Лагерь для Любика был всем миром. Разваливающиеся избы, голодающие карельские ребятишки, вшивая и голодная рвань заключенных, бараки, вохр, стрельба - это был весь мир, известный Любику. Может быть, по вечерам в своей кроватке он слышал сказки, которые ему рассказывала мать; сказки о мире без заключенных, без колючей проволоки, без оборванных толп, ведомых вохровскими конвоирами куда-нибудь на БАМ. Впрочем, было ли у Н.К. время для сказок?
Мы вошли в огромную комнату карельской избы. Комната была так же нелепа и пуста, как и наша. Но какие-то открытки, тряпочки, бумажки, салфеточки и кто его знает, что еще, придавали ей тот жилой вид, который мужским рукам, видимо, совсем не под силу. Н.К. оставила Любика на моем попечении и побежала к хозяйке избы. От хозяйки она вернулась еще с одним потомком. Потомку было три года. Сердобольная старушка хозяйка присматривала за ним вовремя служебной деятельности Н.К.
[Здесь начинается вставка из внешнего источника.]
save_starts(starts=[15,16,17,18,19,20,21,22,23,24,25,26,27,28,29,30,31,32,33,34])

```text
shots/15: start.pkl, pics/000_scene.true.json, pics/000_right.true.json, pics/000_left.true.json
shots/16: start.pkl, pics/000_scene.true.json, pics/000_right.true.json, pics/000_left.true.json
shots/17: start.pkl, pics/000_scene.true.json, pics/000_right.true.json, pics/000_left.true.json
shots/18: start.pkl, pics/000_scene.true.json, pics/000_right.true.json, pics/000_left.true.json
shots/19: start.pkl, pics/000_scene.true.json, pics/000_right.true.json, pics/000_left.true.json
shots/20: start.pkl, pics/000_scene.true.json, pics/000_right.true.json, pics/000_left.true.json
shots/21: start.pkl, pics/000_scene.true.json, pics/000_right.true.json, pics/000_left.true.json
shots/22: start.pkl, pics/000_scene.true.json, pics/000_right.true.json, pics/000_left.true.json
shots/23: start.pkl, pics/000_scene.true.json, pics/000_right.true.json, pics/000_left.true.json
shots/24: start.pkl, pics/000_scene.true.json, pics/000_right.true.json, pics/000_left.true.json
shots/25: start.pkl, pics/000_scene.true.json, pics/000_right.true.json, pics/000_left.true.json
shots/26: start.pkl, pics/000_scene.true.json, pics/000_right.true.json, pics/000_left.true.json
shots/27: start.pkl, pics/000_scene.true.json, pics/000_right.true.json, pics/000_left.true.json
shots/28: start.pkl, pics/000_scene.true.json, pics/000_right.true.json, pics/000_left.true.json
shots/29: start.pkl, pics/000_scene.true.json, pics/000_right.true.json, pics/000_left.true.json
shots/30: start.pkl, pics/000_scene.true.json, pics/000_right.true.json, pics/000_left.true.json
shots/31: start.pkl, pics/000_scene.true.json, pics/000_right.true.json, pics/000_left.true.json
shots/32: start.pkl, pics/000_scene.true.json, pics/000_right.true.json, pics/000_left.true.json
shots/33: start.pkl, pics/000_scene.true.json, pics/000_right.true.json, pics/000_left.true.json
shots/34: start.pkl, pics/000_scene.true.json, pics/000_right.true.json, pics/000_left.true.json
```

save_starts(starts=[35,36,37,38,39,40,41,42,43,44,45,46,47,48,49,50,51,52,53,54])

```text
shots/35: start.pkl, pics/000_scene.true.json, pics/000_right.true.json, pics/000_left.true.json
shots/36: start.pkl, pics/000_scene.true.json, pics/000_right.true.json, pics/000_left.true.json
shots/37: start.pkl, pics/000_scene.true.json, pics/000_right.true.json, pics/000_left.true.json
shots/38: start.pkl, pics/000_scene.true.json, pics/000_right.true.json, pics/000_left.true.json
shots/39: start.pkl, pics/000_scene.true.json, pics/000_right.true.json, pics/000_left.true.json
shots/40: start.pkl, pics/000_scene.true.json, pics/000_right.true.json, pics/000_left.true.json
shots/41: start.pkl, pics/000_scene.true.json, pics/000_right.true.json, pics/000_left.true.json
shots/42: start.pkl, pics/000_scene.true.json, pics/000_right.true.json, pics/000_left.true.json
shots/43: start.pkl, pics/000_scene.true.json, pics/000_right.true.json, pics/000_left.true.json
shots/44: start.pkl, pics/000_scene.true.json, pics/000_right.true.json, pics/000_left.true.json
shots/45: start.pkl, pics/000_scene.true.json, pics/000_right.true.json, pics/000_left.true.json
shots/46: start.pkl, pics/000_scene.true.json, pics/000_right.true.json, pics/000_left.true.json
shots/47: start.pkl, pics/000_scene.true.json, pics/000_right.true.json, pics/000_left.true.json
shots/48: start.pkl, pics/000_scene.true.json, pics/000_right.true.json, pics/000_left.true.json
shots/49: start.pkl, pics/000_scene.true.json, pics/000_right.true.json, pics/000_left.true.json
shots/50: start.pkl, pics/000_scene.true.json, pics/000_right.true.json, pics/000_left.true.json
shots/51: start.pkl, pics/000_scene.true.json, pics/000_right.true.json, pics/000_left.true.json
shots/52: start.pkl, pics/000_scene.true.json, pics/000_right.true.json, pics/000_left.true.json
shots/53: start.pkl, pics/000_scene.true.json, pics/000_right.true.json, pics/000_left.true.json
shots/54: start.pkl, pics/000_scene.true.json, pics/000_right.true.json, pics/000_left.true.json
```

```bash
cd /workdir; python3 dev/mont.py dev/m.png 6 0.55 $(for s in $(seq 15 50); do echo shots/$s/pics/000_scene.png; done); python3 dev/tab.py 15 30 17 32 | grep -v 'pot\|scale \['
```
- Не уходите, И.Л., я вас супом угощу. Н.К., как вольнонаемная работница лагеря, находилась на службе ГПУ и получала чекистский паек - не первой и не второй категории, но все же чекистский. Это давало ей возможность кормить свою семью и жить, не голодая. Она начала хлопотать у огромной русской печки. Я помог ей нарубить дров. На огонь был водружен какой-то горшок. Хлопоча и суетясь, Н.К. все время оживленно болтала и я не без некоторой зависти отмечал тот запас жизненной энергии, цепкости и бодрости, которых так много русских женщин проносит сквозь весь кровавый кабак революции. Как никак, а прошлое у Надежды Константиновны было невеселое. В настоящем в сущности каторга, а в будущем? Вот мне сейчас все-таки уютно у этого, пусть временного пусть очень хлипкого, но все же человеческого очага; даже мне, постороннему человеку, становится как-то теплее на душе. Но ведь не может же Н.К. не понимать, что этот очаг - дом на песке. Подуют какие-нибудь видемановские или БАМовские ветры, устремятся на дом сей - и не останется от этого гнезда ни одной пушинки.